« Une ville doit dégager nos odeurs de crasse et nos instincts d’animaux. Elle doit raconter nos vies et nos dérives. Une ville trop propre ne me dit rien, elle me fait peur, à cacher ses névroses »
Cinq dans tes yeux, c’est un peu ça : « l’histoire d’un groupe d’amis qui a explosé dans les années 90 avec la réhabilitation du Panier ». Stress, le narrateur est un quadra qui projette de retrouver ses anciens amis et de les interroger pour un docu-fiction sur son quartier de jeunesse à Marseille ; en attendant, il vivote en filmant les mariages comoriens des quartiers Nord, il leur vend « un rêve qui ressemble à un générique low-cost d’émission télé ». Oui, Stress porte un regard assez lucide et teinté d’ironie sur lui-même ! Deux époques se croisent, les souvenirs des années 90, avec ses potes, Ichem, Djamel, Kassim, Nordine et Ange, un « cul-blanc » comme lui, ils étaient alors des p’tits voyous, chacun plus ou moins cabossé par son histoire personnelle. Et puis l’époque d’aujourd’hui, une Marseille transfigurée par l’installation des « Venants » au Panier, ces bobos artistes intellectuels (de gauche) qui ont relégué le populaire en périphérie et ont (en toute naïveté et bien-pensance) démoli une vie de quartier avec sa culture, ses traditions etc. Ces mêmes Venants qui, quelques mois ou années après leur propre arrivée, prétendent lutter contre la gentrification du quartier, sans être le moins du monde conscients de l’absurdité de leurs propos !! Stress fréquente finalement beaucoup ces nouveaux venus, « partagé entre l’envie de [s’]en faire des potes et leur cracher dessus ». En tout cas, le portrait qu’il brosse de cette faune cool et branchée est acide, mordant avec parfois une pointe de tendresse et d’affection face à leur bêtise : « Le monde qu’ils travaillent à rendre meilleur, c’est avant tout celui dans lequel ils vivent ». Stress leur reproche surtout d’avoir aseptisé Marseille et le Panier en particulier, devenu « the place to be » pour artistes et touristes.

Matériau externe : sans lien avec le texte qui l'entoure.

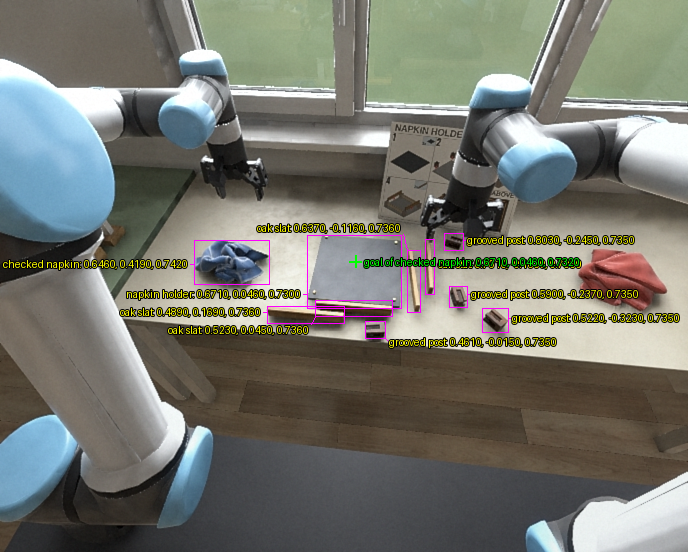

Stress a la nostalgie de son quartier mais aussi des amitiés qui n’ont pas survécu à l’âge adulte, le roman quant à la lui est vif, pète le feu, et n’entraîne pas le lecteur dans la nostalgie de son personnage, quelques scènes il faut l’avouer sont vraiment drôles, Johanna (petite amie de Stress) préparant son appartement avant de recevoir ses amis par exemple. Un récit urbain, de très belles pages, les dernières en particulier sont émouvantes, une langue contemporaine, haute en couleurs, qui claque et qui peut passer d’un registre à un autre. On slalome dans les rues de Marseille au son du raï, ses quartiers, ses rues, le port et la balade est vraiment chouette, parfois un peu étourdissante, des tas d’images naissent à la lecture même quand on ne connaît pas la ville ! En fait, c’est une déclaration d’amour de l’auteur à Marseille mais s’il regrette la ville de sa jeunesse, finalement qu’en pense l’intéressée elle-même ? Oui parce que « Marseille c’est une femme libre. Et si tu crois qu’elle va attendre après toi, tu te fourres le doigt dans l’œil ».